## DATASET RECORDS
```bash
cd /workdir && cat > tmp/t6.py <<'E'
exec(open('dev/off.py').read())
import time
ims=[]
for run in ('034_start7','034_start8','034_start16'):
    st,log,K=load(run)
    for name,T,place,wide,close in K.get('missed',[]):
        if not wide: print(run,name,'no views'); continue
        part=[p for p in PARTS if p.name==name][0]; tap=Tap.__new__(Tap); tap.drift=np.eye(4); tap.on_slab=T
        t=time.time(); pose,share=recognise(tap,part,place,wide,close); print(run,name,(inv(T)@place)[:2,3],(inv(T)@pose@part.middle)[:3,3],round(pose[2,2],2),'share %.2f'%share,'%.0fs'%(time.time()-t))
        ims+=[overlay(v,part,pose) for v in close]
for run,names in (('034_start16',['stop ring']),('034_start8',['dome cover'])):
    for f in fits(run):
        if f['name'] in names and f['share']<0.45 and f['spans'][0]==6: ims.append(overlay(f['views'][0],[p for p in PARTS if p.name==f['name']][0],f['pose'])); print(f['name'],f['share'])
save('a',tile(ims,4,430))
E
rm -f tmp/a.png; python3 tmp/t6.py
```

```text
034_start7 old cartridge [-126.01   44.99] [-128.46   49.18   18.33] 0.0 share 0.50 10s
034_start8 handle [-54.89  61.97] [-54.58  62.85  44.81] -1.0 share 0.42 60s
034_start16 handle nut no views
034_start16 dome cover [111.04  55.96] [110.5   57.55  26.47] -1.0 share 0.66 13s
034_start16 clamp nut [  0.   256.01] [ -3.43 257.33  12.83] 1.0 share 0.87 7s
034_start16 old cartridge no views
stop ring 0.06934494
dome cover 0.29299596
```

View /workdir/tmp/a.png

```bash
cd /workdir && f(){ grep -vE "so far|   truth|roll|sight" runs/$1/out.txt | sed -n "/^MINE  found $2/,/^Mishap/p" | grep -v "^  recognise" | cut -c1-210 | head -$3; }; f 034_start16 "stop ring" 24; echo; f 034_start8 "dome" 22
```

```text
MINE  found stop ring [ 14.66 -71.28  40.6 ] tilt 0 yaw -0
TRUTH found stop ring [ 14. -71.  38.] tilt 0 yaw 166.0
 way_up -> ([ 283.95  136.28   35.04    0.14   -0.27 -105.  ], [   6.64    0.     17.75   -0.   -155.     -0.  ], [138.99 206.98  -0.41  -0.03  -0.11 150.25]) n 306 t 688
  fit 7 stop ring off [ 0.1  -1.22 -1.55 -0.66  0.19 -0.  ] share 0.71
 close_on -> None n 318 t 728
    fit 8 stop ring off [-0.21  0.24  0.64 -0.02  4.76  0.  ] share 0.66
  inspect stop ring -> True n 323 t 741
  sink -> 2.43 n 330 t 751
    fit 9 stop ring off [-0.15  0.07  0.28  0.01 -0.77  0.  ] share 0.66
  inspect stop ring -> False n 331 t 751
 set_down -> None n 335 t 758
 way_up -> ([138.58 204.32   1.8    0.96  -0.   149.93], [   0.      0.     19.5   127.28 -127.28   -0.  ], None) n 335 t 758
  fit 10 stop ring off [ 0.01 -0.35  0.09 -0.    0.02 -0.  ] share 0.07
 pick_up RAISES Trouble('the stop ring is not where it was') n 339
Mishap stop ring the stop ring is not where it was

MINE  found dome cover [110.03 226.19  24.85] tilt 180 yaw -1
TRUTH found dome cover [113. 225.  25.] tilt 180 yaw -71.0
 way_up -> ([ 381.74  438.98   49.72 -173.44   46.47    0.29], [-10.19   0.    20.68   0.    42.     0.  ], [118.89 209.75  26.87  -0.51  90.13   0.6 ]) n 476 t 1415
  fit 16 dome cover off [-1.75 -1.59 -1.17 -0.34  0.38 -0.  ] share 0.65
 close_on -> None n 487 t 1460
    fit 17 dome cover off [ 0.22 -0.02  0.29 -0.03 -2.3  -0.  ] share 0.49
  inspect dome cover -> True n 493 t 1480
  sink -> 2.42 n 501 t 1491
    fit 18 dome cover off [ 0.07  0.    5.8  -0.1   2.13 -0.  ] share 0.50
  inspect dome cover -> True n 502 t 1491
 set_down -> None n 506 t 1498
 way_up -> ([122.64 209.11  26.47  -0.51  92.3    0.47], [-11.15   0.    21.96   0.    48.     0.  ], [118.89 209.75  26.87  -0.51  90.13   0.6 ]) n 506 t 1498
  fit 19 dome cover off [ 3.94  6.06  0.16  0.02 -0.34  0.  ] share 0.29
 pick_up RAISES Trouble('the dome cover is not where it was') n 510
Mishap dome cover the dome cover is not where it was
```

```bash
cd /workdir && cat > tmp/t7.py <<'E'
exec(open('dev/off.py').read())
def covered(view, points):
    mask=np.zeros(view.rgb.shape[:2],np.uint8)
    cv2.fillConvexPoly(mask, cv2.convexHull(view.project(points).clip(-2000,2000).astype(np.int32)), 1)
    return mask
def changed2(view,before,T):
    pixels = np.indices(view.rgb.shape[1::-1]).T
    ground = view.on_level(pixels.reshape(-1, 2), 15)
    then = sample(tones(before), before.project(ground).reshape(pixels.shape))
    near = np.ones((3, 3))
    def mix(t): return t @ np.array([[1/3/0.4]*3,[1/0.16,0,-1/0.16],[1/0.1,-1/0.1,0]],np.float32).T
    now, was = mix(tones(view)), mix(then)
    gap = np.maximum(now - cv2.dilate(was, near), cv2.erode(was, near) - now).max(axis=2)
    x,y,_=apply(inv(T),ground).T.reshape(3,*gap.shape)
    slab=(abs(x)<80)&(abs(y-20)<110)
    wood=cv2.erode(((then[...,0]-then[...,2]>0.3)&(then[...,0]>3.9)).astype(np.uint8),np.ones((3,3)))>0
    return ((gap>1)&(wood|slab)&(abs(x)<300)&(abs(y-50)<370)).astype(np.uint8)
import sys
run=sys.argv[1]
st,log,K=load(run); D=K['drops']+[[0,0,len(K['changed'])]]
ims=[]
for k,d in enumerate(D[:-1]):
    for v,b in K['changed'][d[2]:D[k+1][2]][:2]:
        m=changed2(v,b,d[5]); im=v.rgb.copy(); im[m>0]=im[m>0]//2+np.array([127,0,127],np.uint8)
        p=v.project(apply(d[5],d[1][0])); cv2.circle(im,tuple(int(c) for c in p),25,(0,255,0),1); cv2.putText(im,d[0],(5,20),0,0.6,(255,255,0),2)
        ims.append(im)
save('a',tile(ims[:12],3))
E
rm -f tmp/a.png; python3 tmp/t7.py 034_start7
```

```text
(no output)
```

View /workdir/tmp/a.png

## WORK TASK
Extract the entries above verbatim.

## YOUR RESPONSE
```bash
cd /workdir && cat > tmp/t6.py <<'E'
exec(open('dev/off.py').read())
import time
ims=[]
for run in ('034_start7','034_start8','034_start16'):
    st,log,K=load(run)
    for name,T,place,wide,close in K.get('missed',[]):
        if not wide: print(run,name,'no views'); continue
        part=[p for p in PARTS if p.name==name][0]; tap=Tap.__new__(Tap); tap.drift=np.eye(4); tap.on_slab=T
        t=time.time(); pose,share=recognise(tap,part,place,wide,close); print(run,name,(inv(T)@place)[:2,3],(inv(T)@pose@part.middle)[:3,3],round(pose[2,2],2),'share %.2f'%share,'%.0fs'%(time.time()-t))
        ims+=[overlay(v,part,pose) for v in close]
for run,names in (('034_start16',['stop ring']),('034_start8',['dome cover'])):
    for f in fits(run):
        if f['name'] in names and f['share']<0.45 and f['spans'][0]==6: ims.append(overlay(f['views'][0],[p for p in PARTS if p.name==f['name']][0],f['pose'])); print(f['name'],f['share'])
save('a',tile(ims,4,430))
E
rm -f tmp/a.png; python3 tmp/t6.py
```

```text
034_start7 old cartridge [-126.01   44.99] [-128.46   49.18   18.33] 0.0 share 0.50 10s
034_start8 handle [-54.89  61.97] [-54.58  62.85  44.81] -1.0 share 0.42 60s
034_start16 handle nut no views
034_start16 dome cover [111.04  55.96] [110.5   57.55  26.47] -1.0 share 0.66 13s
034_start16 clamp nut [  0.   256.01] [ -3.43 257.33  12.83] 1.0 share 0.87 7s
034_start16 old cartridge no views
stop ring 0.06934494
dome cover 0.29299596
```

View /workdir/tmp/a.png

```bash
cd /workdir && f(){ grep -vE "so far|   truth|roll|sight" runs/$1/out.txt | sed -n "/^MINE  found $2/,/^Mishap/p" | grep -v "^  recognise" | cut -c1-210 | head -$3; }; f 034_start16 "stop ring" 24; echo; f 034_start8 "dome" 22
```

```text
MINE  found stop ring [ 14.66 -71.28  40.6 ] tilt 0 yaw -0
TRUTH found stop ring [ 14. -71.  38.] tilt 0 yaw 166.0
 way_up -> ([ 283.95  136.28   35.04    0.14   -0.27 -105.  ], [   6.64    0.     17.75   -0.   -155.     -0.  ], [138.99 206.98  -0.41  -0.03  -0.11 150.25]) n 306 t 688
  fit 7 stop ring off [ 0.1  -1.22 -1.55 -0.66  0.19 -0.  ] share 0.71
 close_on -> None n 318 t 728
    fit 8 stop ring off [-0.21  0.24  0.64 -0.02  4.76  0.  ] share 0.66
  inspect stop ring -> True n 323 t 741
  sink -> 2.43 n 330 t 751
    fit 9 stop ring off [-0.15  0.07  0.28  0.01 -0.77  0.  ] share 0.66
  inspect stop ring -> False n 331 t 751
 set_down -> None n 335 t 758
 way_up -> ([138.58 204.32   1.8    0.96  -0.   149.93], [   0.      0.     19.5   127.28 -127.28   -0.  ], None) n 335 t 758
  fit 10 stop ring off [ 0.01 -0.35  0.09 -0.    0.02 -0.  ] share 0.07
 pick_up RAISES Trouble('the stop ring is not where it was') n 339
Mishap stop ring the stop ring is not where it was

MINE  found dome cover [110.03 226.19  24.85] tilt 180 yaw -1
TRUTH found dome cover [113. 225.  25.] tilt 180 yaw -71.0
 way_up -> ([ 381.74  438.98   49.72 -173.44   46.47    0.29], [-10.19   0.    20.68   0.    42.     0.  ], [118.89 209.75  26.87  -0.51  90.13   0.6 ]) n 476 t 1415
  fit 16 dome cover off [-1.75 -1.59 -1.17 -0.34  0.38 -0.  ] share 0.65
 close_on -> None n 487 t 1460
    fit 17 dome cover off [ 0.22 -0.02  0.29 -0.03 -2.3  -0.  ] share 0.49
  inspect dome cover -> True n 493 t 1480
  sink -> 2.42 n 501 t 1491
    fit 18 dome cover off [ 0.07  0.    5.8  -0.1   2.13 -0.  ] share 0.50
  inspect dome cover -> True n 502 t 1491
 set_down -> None n 506 t 1498
 way_up -> ([122.64 209.11  26.47  -0.51  92.3    0.47], [-11.15   0.    21.96   0.    48.     0.  ], [118.89 209.75  26.87  -0.51  90.13   0.6 ]) n 506 t 1498
  fit 19 dome cover off [ 3.94  6.06  0.16  0.02 -0.34  0.  ] share 0.29
 pick_up RAISES Trouble('the dome cover is not where it was') n 510
Mishap dome cover the dome cover is not where it was
```

```bash
cd /workdir && cat > tmp/t7.py <<'E'
exec(open('dev/off.py').read())
def covered(view, points):
    mask=np.zeros(view.rgb.shape[:2],np.uint8)
    cv2.fillConvexPoly(mask, cv2.convexHull(view.project(points).clip(-2000,2000).astype(np.int32)), 1)
    return mask
def changed2(view,before,T):
    pixels = np.indices(view.rgb.shape[1::-1]).T
    ground = view.on_level(pixels.reshape(-1, 2), 15)
    then = sample(tones(before), before.project(ground).reshape(pixels.shape))
    near = np.ones((3, 3))
    def mix(t): return t @ np.array([[1/3/0.4]*3,[1/0.16,0,-1/0.16],[1/0.1,-1/0.1,0]],np.float32).T
    now, was = mix(tones(view)), mix(then)
    gap = np.maximum(now - cv2.dilate(was, near), cv2.erode(was, near) - now).max(axis=2)
    x,y,_=apply(inv(T),ground).T.reshape(3,*gap.shape)
    slab=(abs(x)<80)&(abs(y-20)<110)
    wood=cv2.erode(((then[...,0]-then[...,2]>0.3)&(then[...,0]>3.9)).astype(np.uint8),np.ones((3,3)))>0
    return ((gap>1)&(wood|slab)&(abs(x)<300)&(abs(y-50)<370)).astype(np.uint8)
import sys
run=sys.argv[1]
st,log,K=load(run); D=K['drops']+[[0,0,len(K['changed'])]]
ims=[]
for k,d in enumerate(D[:-1]):
    for v,b in K['changed'][d[2]:D[k+1][2]][:2]:
        m=changed2(v,b,d[5]); im=v.rgb.copy(); im[m>0]=im[m>0]//2+np.array([127,0,127],np.uint8)
        p=v.project(apply(d[5],d[1][0])); cv2.circle(im,tuple(int(c) for c in p),25,(0,255,0),1); cv2.putText(im,d[0],(5,20),0,0.6,(255,255,0),2)
        ims.append(im)
save('a',tile(ims[:12],3))
E
rm -f tmp/a.png; python3 tmp/t7.py 034_start7
```

```text
(no output)
```

View /workdir/tmp/a.png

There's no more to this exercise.